Concrétions dans une grotte d’Ardèche
← Toutes les activités
RÉGION · GROTTES

Sous la garrigue,
l’Ardèche est creuse.

Le calcaire dans lequel les gorges se sont taillées est aussi creusé de l’intérieur : l’eau a laissé sous le plateau sec un réseau de galeries, de salles et de puits. Quatre d’entre elles se visitent, et elles sont étonnamment différentes.

Pourquoi il y en a tant ici

Le calcaire se dissout dans l’eau — lentement, sur des centaines de milliers d’années. Ce qui s’infiltre en surface continue de travailler en dessous et laisse des vides. Là où la voûte s’effondre naît un puits, appelé ici « aven » ; c’est pourquoi deux des quatre portent ce nom.

Cela explique aussi la sécheresse apparente du plateau au-dessus des gorges : l’eau est bien là, elle coule simplement à l’abri des regards, quelques dizaines de mètres plus bas.

Falaises calcaires au-dessus de la rivière

Les quatre

Aven d’Orgnac

Grand Site de France

La plus vaste, et la seule labellisée Grand Site de France. Le parcours fait plus de huit cents mètres à travers plusieurs salles ; le retour se fait en ascenseur, l’escalier voisin compterait quelque sept cents marches. S’y ajoute la Cité de la Préhistoire, un musée à part entière — Orgnac est une journée, pas une étape.

Grotte de la Madeleine

Avec vue sur les gorges

Située sur la route panoramique des gorges. Des concrétions fines et délicates à l’intérieur — et dehors, l’un des plus beaux points de vue sur la vallée. Qui parcourt la route panoramique y trouve son arrêt naturel.

Aven Marzal

Pour les enfants

À côté de la grotte, un musée du monde souterrain — matériel ancien, cordes, lampes — et une forêt peuplée de dinosaures. Cela tient un peu de la fête foraine, mais sauve l’après-midi avec des enfants que les seules concrétions ne rassasient pas.

Grotte de Saint-Marcel

Le grand réseau

L’un des réseaux souterrains les plus étendus d’Europe ; seule une petite partie se visite. Célèbre pour ses gours — ces bassins en gradins que l’eau a bâtis en calcaire au fil des millénaires.
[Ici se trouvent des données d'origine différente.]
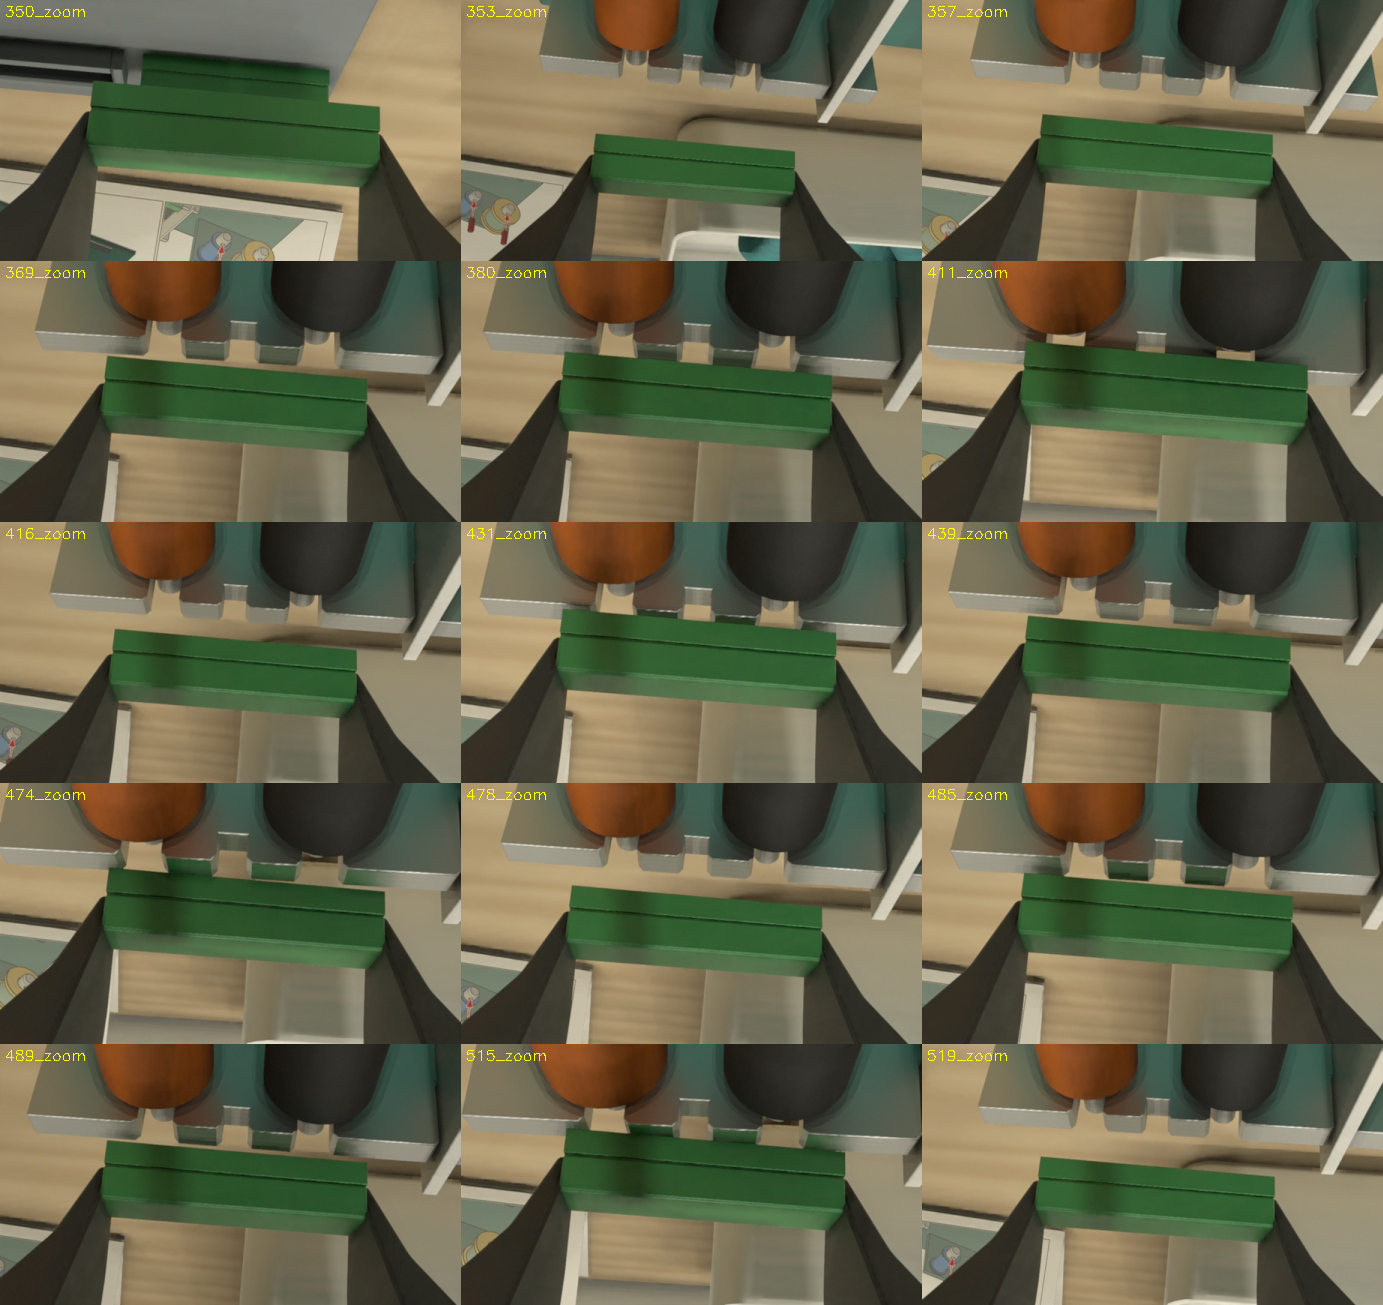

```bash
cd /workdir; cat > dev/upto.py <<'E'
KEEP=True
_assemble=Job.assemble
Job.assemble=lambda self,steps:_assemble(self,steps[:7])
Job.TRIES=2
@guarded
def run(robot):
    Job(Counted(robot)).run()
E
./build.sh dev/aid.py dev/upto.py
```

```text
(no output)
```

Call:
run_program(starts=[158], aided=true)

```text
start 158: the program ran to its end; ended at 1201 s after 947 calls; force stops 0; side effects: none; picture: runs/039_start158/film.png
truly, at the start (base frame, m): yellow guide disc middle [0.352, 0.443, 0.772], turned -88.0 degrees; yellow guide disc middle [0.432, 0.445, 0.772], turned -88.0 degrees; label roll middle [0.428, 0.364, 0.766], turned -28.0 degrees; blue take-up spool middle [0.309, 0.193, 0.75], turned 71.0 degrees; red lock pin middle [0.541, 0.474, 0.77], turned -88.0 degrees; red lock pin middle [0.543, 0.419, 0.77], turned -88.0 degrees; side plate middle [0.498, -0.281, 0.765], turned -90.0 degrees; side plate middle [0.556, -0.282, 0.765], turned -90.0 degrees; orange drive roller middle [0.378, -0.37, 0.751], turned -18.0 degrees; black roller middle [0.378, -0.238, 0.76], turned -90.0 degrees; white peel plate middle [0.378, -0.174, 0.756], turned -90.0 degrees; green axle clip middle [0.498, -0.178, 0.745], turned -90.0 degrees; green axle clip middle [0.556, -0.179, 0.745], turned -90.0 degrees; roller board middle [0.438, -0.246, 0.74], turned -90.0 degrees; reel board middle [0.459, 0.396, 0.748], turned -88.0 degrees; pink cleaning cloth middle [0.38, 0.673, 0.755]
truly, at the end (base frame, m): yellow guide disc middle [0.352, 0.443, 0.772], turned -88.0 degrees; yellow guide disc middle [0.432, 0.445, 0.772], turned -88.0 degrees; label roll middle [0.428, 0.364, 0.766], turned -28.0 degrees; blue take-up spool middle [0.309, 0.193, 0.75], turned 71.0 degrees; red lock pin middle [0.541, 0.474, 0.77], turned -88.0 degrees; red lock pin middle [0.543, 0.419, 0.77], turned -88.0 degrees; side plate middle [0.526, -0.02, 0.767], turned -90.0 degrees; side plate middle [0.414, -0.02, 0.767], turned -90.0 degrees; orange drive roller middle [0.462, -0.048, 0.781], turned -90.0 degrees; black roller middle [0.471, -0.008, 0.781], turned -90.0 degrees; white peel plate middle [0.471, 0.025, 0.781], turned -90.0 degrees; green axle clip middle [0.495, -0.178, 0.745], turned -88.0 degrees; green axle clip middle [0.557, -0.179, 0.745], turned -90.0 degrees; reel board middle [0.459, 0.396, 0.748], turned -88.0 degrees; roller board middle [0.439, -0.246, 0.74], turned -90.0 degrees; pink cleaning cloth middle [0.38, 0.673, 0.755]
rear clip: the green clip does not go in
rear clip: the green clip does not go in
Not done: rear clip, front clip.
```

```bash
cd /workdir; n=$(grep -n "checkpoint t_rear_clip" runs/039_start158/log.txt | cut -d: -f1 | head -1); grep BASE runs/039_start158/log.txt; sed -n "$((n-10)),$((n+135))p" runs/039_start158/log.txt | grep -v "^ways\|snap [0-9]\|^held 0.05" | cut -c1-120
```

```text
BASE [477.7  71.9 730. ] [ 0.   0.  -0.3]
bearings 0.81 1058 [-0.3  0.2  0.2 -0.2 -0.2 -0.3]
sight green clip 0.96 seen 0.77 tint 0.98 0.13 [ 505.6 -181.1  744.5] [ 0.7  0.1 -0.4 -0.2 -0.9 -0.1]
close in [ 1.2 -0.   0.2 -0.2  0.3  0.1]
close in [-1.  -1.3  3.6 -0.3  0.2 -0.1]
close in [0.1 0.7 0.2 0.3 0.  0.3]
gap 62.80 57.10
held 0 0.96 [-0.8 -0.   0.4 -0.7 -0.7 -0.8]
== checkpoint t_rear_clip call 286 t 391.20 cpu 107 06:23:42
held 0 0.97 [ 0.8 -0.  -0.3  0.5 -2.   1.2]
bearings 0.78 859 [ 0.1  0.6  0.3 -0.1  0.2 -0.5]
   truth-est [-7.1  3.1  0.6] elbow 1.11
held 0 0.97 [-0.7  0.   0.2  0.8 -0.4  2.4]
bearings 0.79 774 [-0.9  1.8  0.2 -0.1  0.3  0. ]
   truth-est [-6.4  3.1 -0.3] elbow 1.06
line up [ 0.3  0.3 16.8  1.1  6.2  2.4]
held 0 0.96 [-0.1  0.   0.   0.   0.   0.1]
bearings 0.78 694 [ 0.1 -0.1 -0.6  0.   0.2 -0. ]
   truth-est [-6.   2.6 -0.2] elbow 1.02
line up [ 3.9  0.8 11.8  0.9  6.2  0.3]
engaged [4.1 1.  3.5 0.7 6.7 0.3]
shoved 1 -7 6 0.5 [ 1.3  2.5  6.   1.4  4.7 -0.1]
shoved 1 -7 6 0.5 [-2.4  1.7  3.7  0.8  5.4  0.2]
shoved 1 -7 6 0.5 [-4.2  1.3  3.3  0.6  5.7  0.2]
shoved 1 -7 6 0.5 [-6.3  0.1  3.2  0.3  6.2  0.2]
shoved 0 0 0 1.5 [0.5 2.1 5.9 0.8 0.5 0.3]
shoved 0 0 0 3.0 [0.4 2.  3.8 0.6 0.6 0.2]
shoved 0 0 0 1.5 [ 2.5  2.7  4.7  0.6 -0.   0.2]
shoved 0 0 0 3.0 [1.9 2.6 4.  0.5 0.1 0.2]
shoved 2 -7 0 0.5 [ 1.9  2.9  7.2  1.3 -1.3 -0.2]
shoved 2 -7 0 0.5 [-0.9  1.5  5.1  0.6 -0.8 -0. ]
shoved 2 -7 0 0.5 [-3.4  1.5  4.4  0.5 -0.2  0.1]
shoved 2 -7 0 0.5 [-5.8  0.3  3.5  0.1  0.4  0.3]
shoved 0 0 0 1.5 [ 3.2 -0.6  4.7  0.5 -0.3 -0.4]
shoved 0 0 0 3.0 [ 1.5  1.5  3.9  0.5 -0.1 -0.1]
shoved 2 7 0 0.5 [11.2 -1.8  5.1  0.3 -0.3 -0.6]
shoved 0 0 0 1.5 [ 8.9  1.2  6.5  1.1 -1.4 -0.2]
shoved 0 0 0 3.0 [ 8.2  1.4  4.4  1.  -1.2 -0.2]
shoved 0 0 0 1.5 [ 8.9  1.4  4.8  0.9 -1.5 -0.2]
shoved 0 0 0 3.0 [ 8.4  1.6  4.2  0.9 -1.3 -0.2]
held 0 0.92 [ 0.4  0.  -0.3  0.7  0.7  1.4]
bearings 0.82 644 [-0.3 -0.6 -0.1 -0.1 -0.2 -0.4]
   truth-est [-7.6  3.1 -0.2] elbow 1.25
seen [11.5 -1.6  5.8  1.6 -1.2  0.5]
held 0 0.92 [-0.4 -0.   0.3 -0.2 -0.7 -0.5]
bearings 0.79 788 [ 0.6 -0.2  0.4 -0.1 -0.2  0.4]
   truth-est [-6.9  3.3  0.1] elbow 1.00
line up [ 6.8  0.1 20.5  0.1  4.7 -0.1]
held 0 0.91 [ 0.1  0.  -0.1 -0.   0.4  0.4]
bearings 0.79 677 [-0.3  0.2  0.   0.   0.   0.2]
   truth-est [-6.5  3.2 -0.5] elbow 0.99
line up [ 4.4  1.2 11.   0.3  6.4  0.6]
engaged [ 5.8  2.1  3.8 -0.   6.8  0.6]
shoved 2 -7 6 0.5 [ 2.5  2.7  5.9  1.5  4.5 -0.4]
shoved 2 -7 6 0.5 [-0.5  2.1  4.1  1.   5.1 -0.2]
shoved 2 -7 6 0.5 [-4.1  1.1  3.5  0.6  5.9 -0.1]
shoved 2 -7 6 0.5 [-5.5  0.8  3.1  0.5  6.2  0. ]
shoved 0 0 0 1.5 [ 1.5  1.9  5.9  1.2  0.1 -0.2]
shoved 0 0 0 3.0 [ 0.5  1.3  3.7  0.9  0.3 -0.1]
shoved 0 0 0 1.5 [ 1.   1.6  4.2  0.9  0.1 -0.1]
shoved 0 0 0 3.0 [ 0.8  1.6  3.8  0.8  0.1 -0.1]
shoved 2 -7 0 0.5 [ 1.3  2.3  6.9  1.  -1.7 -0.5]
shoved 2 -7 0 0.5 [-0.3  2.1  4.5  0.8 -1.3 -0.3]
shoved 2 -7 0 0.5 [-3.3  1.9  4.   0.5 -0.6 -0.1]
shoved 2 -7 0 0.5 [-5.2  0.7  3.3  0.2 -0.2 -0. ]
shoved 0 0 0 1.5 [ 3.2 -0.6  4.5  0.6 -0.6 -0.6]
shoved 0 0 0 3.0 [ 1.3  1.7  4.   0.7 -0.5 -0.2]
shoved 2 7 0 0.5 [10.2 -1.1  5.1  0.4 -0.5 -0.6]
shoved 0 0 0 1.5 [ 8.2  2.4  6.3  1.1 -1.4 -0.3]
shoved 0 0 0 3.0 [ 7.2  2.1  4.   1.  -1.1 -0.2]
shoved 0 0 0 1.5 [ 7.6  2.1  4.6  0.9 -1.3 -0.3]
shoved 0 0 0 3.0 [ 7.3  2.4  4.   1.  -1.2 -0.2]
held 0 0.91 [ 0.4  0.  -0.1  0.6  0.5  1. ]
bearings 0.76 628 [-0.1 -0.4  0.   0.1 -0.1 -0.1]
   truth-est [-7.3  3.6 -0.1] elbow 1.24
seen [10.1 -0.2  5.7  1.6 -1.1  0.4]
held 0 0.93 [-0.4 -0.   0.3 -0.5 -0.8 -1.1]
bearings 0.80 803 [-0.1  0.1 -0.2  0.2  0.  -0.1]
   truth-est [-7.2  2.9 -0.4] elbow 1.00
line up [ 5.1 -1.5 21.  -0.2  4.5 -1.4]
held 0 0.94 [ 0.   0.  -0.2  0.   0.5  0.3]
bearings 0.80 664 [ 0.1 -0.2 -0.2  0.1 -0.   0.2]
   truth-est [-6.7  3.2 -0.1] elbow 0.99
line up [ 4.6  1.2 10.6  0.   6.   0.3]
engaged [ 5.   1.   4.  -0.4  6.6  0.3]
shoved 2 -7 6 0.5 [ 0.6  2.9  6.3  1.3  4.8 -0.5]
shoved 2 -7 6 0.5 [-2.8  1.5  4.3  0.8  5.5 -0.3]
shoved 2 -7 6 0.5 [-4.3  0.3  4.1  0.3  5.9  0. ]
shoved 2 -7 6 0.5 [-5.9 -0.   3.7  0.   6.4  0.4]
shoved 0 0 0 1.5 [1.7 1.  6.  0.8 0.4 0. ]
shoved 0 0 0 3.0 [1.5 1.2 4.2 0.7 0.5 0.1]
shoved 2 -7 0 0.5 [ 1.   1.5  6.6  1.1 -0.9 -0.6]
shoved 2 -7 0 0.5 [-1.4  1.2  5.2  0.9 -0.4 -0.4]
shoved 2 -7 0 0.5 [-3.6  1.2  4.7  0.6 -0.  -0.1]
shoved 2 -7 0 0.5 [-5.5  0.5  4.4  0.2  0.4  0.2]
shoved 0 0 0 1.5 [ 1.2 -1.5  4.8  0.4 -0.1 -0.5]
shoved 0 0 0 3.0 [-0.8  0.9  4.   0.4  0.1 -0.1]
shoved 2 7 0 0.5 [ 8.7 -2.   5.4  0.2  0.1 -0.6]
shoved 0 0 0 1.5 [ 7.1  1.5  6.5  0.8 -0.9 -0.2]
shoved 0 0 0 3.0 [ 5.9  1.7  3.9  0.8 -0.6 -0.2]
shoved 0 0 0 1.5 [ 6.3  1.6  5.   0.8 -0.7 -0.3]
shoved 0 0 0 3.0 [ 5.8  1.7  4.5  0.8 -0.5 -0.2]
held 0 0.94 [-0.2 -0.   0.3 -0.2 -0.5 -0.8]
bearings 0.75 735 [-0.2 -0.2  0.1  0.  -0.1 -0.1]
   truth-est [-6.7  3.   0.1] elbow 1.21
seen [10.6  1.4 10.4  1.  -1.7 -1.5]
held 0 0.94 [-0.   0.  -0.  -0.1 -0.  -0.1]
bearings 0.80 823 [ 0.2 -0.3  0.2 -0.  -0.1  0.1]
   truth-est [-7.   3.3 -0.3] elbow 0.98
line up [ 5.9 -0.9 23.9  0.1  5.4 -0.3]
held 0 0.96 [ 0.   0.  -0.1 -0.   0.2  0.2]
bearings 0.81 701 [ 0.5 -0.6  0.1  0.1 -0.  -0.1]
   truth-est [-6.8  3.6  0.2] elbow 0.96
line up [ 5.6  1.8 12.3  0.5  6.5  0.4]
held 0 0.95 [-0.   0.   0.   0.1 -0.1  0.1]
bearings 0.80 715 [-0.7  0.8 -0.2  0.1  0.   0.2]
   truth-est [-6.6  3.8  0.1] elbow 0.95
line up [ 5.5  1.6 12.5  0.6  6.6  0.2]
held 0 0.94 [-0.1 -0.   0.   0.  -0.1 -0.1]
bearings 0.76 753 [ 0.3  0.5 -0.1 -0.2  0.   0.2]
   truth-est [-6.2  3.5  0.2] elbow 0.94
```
Et la plus célèbre n’est pas une grotte

La grotte Chauvet et ses peintures vieilles de 36 000 ans est fermée au public et le restera — le souffle et la lumière détruiraient ce que la fermeture a préservé. Ce que l’on visite, c’est Chauvet 2 : une réplique, la plus grande au monde. Une exposition, donc, et non une descente sous terre. Impressionnant, mais autre chose que les quatre ci-dessus.

À savoir avant de partir

  • Il y fait froid : douze à quatorze degrés, toute l’année. En août, c’est la différence entre le bonheur et les dents qui claquent — prenez une veste, même s’il fait trente-six dehors
  • Chaussures fermées : les sols sont humides et parfois glissants
  • Les visites guidées durent environ une heure et partent à heures fixes — en juillet et août, mieux vaut réserver
  • Il y a des marches partout ; toutes les grottes ne conviennent pas à des genoux fragiles
  • Les chiens ne sont en général pas admis. Renseignez-vous avant, et évitez de placer la sortie grotte un jour de forte chaleur où le chien resterait en voiture
  • Le meilleur jour pour une grotte est un jour de pluie — tout le monde y sera, mais dehors il n’y aurait rien à faire

Les quatre en un jour, ce n’est pas possible

Et ce n’est pas nécessaire. Qui reste une semaine s’offre une grotte, une journée de canoë, deux villages et un marché — et garde du temps pour la terrasse. Nos deux maisons sont au milieu de ce périmètre.